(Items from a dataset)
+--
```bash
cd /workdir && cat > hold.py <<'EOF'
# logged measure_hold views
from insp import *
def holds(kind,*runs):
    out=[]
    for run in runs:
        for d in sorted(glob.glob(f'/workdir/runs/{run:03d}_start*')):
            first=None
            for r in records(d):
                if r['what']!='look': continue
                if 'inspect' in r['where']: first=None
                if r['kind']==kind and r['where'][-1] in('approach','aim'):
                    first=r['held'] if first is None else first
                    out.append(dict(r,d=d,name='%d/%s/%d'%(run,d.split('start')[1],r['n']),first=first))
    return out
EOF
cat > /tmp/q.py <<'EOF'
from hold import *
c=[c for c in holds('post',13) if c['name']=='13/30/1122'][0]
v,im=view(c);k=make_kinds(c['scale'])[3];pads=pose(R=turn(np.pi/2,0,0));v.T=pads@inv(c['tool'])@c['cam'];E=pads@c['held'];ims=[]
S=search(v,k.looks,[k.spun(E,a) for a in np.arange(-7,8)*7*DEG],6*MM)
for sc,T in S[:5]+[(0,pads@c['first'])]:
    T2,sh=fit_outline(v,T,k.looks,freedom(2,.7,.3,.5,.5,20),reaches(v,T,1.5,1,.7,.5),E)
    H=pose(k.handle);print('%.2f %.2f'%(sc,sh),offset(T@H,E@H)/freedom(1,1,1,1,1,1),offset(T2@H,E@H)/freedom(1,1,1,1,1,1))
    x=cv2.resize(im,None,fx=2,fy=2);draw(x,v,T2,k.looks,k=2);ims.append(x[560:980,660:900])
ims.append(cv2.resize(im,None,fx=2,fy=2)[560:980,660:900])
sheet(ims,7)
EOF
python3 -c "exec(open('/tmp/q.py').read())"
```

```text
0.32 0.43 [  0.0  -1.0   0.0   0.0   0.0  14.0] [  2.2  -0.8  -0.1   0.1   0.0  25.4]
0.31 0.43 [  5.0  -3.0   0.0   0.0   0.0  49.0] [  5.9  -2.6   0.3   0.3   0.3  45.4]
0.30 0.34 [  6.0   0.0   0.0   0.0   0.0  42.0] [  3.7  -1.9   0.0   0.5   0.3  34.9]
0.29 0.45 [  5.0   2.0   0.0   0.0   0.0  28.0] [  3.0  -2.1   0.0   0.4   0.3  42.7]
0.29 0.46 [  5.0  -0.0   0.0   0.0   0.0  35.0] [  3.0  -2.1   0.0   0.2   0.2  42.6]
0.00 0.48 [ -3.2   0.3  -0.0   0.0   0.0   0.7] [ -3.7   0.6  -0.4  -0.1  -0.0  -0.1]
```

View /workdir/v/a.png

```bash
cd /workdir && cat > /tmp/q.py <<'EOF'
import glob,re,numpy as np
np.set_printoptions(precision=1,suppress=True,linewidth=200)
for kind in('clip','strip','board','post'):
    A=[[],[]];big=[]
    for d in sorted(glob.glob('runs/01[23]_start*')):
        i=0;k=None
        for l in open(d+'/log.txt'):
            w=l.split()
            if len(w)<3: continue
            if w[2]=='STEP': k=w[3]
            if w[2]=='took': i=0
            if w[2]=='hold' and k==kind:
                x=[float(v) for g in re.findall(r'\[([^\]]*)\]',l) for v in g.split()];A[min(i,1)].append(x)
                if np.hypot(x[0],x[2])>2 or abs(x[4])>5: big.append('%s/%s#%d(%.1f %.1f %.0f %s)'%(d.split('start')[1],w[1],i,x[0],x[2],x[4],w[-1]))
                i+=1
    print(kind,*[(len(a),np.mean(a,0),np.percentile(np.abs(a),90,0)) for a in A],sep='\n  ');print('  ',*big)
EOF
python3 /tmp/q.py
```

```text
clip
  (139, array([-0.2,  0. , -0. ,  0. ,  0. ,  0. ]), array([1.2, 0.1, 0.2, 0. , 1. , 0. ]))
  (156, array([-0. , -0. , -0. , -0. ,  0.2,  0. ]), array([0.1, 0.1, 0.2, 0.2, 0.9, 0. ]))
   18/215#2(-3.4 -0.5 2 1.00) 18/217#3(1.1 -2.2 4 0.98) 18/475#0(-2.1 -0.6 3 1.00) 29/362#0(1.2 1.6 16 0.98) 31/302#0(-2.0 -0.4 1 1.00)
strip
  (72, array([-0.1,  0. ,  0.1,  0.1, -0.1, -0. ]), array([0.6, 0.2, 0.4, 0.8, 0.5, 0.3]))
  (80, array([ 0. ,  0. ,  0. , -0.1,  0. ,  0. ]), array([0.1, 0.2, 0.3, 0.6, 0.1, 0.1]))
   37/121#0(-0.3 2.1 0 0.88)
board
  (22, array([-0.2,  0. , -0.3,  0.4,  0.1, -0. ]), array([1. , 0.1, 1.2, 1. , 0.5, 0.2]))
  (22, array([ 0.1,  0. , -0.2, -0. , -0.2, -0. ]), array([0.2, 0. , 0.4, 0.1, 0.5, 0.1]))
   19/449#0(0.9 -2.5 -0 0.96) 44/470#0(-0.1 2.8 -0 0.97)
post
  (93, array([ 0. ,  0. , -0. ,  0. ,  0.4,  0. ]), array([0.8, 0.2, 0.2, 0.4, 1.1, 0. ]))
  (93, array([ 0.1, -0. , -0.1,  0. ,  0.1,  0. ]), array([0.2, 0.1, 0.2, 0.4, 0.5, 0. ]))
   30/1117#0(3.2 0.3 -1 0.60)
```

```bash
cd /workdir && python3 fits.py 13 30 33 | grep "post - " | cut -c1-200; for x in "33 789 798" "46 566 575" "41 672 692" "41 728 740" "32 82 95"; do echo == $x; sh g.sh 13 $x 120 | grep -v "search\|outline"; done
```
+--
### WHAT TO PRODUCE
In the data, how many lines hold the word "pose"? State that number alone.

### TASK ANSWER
2